Pero para Fittipaldi la producción no termina cuando nacen los animales. Su proyecto busca recorrer toda la cadena, desde la genética hasta el consumidor final.

Ese concepto cobra vida en El Estybo, una parrilla móvil de hierro diseñada especialmente para participar en eventos gastronómicos, donde ofrece cortes provenientes de su propia producción y completa un circuito que comienza en el campo y termina en el plato.
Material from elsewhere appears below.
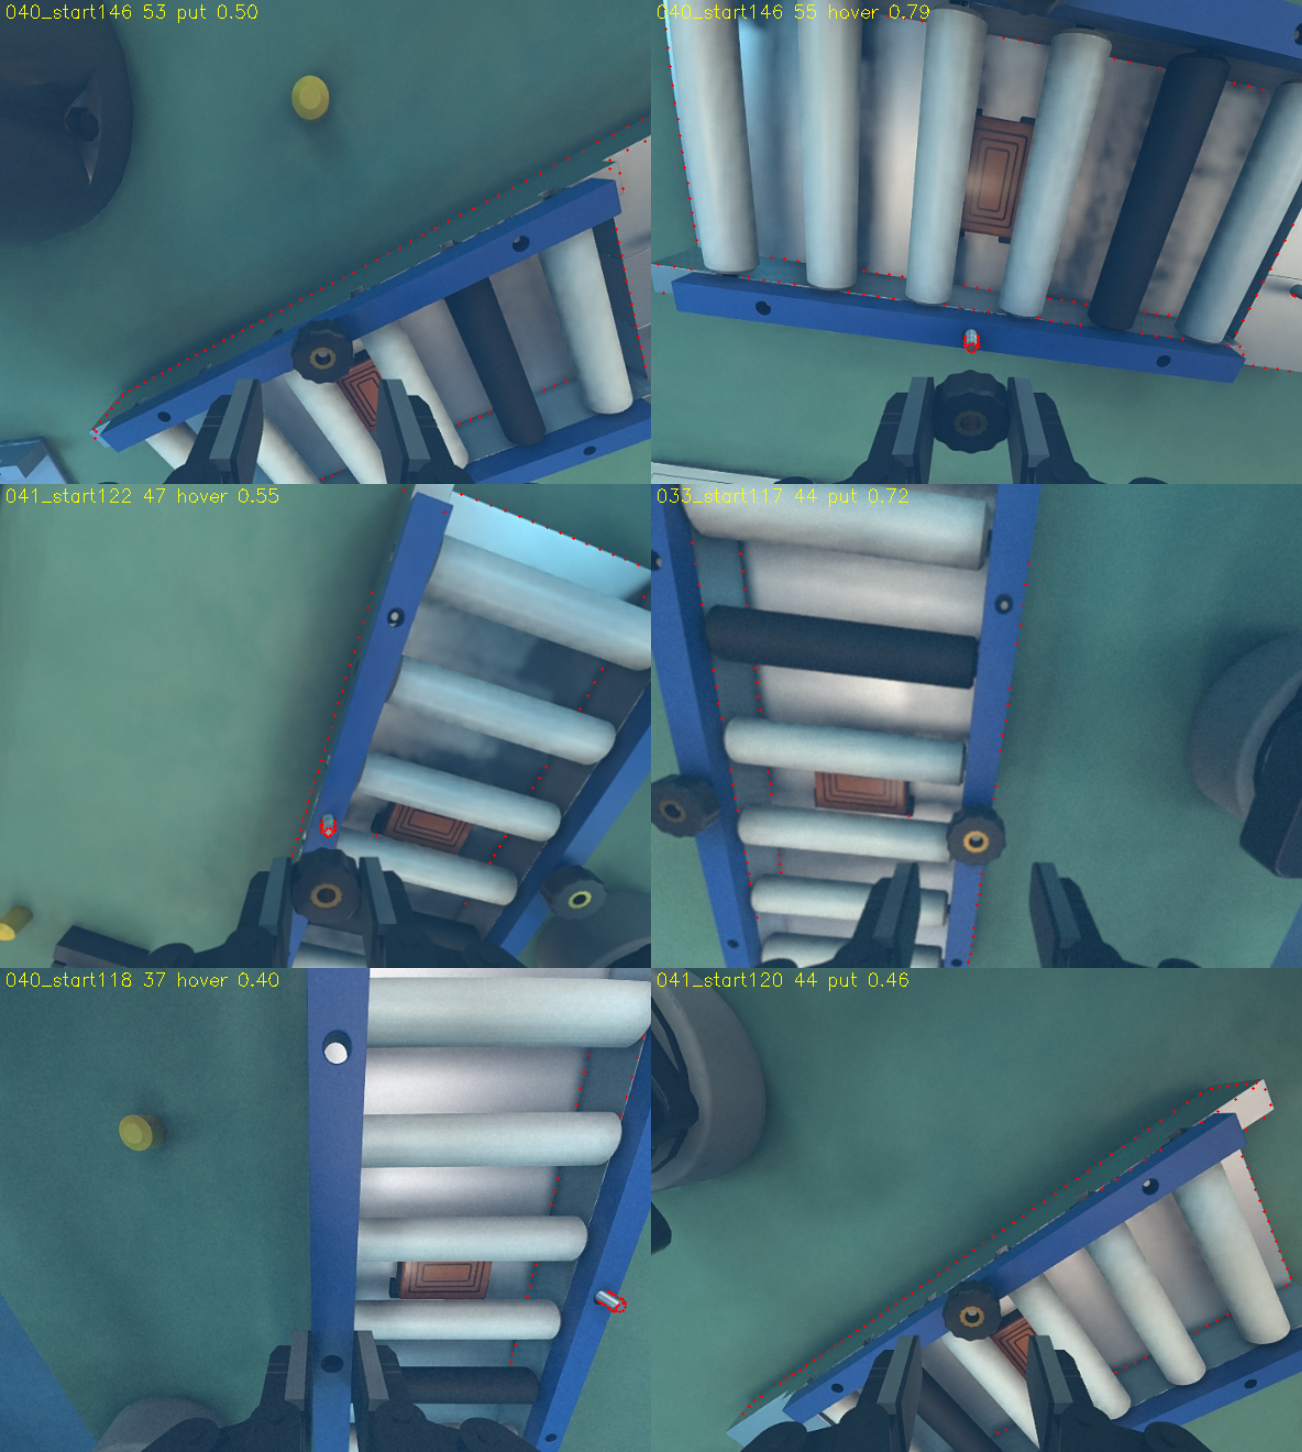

“Mi objetivo es disfrutar de cada uno de los episodios y de las etapas que se viven en el mundo del campo. Al ser una productora pequeña, puedo involucrarme en todo el proceso, desde la cría hasta la carne que llega al plato”, explica Fittipaldi.

HISTORIA PARA INSPIRAR A OTROS PRODUCTORES

La inquietud por mostrar esa realidad también la llevó a pensar en un nuevo desafío. Próximamente participará de un espacio televisivo dedicado a contar historias del campo desde la tranquera hacia adentro, con el propósito de visibilizar las experiencias de pequeños y medianos productores que construyen sus proyectos con esfuerzo, compromiso y perseverancia.

cabana El Estybo

Mientras espera la jura de la raza Limousin, la productora disfruta cada instante de una experiencia que imaginó durante muchos años. Porque más allá de cualquier cucarda, siente que el verdadero premio ya lo consiguió.

Después de más de tres décadas vinculada a la actividad, su presencia en Palermo demuestra que el tamaño de un establecimiento no siempre define la magnitud de un proyecto. A veces, alcanzar la pista central de la Rural es simplemente la consecuencia de una historia construida con paciencia, pasión y trabajo constante.